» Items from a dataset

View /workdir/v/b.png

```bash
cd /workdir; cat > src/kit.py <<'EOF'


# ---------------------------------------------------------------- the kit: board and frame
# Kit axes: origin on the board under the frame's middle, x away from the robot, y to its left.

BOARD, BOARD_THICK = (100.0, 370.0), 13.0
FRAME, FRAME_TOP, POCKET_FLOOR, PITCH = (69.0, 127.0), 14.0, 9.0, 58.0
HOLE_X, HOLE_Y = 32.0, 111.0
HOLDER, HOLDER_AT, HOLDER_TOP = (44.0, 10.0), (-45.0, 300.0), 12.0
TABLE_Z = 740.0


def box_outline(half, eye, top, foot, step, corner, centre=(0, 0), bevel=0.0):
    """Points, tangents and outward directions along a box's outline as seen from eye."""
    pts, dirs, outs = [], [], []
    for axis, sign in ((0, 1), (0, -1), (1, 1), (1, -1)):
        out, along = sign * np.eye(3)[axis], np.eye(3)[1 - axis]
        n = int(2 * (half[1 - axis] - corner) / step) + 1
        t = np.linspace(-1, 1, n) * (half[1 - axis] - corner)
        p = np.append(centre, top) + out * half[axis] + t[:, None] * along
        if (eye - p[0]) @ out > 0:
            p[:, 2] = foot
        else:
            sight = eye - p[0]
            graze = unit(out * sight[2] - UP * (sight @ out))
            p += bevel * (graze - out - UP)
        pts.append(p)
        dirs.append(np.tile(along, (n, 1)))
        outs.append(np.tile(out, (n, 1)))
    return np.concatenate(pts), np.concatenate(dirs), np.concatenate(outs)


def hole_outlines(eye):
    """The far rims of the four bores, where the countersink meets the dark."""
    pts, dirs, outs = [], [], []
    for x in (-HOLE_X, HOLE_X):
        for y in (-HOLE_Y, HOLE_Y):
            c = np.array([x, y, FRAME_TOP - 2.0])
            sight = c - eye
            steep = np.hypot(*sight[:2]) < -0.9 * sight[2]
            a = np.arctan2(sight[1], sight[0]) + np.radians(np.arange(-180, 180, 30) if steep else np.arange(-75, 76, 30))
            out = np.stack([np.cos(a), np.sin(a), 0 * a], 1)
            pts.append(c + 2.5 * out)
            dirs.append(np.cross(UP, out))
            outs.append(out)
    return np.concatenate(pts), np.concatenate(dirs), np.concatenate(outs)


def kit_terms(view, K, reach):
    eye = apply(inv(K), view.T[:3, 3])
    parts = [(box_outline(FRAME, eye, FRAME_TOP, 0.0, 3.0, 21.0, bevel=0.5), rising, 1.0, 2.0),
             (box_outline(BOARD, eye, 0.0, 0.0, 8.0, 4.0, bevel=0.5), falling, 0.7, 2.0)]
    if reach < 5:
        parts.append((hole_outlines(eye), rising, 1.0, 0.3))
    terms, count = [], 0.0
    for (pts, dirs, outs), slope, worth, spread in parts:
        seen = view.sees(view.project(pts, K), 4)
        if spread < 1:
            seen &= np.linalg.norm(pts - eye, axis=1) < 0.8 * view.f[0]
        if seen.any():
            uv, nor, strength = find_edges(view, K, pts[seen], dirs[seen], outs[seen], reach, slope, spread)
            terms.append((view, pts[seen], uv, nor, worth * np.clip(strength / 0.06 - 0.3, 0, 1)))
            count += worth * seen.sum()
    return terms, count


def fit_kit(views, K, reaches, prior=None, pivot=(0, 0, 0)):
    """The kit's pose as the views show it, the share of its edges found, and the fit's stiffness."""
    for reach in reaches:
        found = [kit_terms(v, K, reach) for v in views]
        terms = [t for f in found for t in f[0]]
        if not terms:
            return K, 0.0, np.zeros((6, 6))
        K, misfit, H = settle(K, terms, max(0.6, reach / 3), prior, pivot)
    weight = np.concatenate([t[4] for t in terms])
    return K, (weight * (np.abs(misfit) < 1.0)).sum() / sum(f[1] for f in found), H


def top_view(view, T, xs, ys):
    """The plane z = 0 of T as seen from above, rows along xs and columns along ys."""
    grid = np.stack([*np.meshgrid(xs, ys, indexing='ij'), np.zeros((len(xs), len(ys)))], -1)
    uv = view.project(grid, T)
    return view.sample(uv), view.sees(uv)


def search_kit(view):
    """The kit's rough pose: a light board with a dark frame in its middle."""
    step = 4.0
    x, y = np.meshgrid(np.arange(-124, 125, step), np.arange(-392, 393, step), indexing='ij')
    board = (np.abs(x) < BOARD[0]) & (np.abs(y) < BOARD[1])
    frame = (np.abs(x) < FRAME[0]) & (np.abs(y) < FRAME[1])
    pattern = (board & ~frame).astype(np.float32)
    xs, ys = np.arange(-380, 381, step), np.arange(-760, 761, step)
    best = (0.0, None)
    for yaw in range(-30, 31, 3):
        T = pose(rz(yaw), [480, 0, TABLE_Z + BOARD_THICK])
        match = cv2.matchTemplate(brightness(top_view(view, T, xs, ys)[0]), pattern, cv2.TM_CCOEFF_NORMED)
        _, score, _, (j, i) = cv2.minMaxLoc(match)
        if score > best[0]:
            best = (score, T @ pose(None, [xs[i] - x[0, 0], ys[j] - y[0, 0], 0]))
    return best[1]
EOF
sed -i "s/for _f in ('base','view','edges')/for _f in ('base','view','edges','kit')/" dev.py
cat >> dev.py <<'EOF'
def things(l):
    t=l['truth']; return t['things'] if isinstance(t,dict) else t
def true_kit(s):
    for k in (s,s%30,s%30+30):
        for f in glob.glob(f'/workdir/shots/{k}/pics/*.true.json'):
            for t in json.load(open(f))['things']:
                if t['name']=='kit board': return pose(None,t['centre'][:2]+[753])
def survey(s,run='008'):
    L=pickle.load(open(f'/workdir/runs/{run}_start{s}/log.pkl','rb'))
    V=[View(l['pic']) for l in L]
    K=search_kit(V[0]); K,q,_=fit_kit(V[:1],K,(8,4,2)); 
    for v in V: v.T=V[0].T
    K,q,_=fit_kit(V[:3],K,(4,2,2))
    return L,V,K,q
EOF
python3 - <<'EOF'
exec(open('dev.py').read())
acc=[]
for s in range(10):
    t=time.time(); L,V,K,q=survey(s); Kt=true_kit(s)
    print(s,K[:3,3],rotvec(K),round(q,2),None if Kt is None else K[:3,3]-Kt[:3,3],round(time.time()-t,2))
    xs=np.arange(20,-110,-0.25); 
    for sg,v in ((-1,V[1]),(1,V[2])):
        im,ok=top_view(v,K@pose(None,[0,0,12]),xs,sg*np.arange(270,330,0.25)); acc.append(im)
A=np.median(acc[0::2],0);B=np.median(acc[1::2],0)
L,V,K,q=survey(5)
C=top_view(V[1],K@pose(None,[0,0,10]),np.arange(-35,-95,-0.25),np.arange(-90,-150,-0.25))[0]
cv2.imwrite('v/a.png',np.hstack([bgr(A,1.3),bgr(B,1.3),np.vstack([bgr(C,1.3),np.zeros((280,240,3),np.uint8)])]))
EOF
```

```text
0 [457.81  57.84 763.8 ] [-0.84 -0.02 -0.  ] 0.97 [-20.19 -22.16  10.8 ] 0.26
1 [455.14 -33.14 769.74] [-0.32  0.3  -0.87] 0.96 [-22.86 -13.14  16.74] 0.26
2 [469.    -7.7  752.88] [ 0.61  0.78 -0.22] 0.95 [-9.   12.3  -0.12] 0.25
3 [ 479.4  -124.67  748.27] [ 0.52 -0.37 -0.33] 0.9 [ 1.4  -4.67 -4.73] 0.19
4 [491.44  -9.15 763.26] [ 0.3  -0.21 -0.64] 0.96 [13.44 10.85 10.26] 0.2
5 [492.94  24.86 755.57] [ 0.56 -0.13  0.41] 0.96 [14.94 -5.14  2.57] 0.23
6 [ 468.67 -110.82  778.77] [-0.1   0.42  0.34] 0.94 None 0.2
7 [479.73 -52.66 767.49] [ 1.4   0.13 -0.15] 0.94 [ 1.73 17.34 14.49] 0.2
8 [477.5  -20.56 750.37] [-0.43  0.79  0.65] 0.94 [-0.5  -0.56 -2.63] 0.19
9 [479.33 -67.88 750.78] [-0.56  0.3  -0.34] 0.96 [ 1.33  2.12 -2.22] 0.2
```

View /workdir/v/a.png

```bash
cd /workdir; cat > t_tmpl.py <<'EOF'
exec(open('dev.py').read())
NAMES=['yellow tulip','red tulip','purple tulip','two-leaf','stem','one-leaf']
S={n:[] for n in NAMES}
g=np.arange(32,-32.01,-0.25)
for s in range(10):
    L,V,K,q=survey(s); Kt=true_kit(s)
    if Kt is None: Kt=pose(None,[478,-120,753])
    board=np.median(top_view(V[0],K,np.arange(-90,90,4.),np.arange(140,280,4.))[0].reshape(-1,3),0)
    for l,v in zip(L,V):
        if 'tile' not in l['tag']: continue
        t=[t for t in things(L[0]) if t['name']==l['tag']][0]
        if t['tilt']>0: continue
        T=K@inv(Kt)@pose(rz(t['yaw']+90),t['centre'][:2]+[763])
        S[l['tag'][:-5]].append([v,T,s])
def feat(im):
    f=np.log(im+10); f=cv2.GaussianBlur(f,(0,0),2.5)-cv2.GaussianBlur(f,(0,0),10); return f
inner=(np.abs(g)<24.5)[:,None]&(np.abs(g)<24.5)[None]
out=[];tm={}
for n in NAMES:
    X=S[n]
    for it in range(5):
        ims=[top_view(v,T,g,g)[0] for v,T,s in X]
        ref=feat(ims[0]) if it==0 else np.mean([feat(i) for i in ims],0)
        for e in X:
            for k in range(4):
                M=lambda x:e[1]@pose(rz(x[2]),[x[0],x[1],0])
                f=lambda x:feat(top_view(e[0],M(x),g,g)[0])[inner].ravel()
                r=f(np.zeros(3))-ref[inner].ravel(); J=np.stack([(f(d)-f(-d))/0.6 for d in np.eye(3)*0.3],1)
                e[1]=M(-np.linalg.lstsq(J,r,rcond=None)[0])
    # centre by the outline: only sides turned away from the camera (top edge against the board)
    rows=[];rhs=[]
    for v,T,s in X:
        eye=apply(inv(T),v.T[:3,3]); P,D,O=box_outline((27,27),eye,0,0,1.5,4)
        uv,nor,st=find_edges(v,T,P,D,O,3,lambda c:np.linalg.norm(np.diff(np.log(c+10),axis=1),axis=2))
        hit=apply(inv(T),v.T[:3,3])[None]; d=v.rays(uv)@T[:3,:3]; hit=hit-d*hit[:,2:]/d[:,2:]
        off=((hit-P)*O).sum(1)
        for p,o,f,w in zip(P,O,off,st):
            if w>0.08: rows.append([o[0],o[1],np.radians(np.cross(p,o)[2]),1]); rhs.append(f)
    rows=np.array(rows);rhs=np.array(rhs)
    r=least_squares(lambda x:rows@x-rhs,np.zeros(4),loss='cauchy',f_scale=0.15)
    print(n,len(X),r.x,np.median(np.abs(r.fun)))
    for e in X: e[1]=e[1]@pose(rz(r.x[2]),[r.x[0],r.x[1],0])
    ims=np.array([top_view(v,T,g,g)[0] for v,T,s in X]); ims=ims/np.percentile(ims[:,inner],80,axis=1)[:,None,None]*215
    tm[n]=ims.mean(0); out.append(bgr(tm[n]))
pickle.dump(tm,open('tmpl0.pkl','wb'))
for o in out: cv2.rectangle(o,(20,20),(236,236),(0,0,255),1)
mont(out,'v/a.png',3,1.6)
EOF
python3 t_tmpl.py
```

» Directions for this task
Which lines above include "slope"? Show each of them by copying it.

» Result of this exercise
    for (pts, dirs, outs), slope, worth, spread in parts:
            uv, nor, strength = find_edges(view, K, pts[seen], dirs[seen], outs[seen], reach, slope, spread)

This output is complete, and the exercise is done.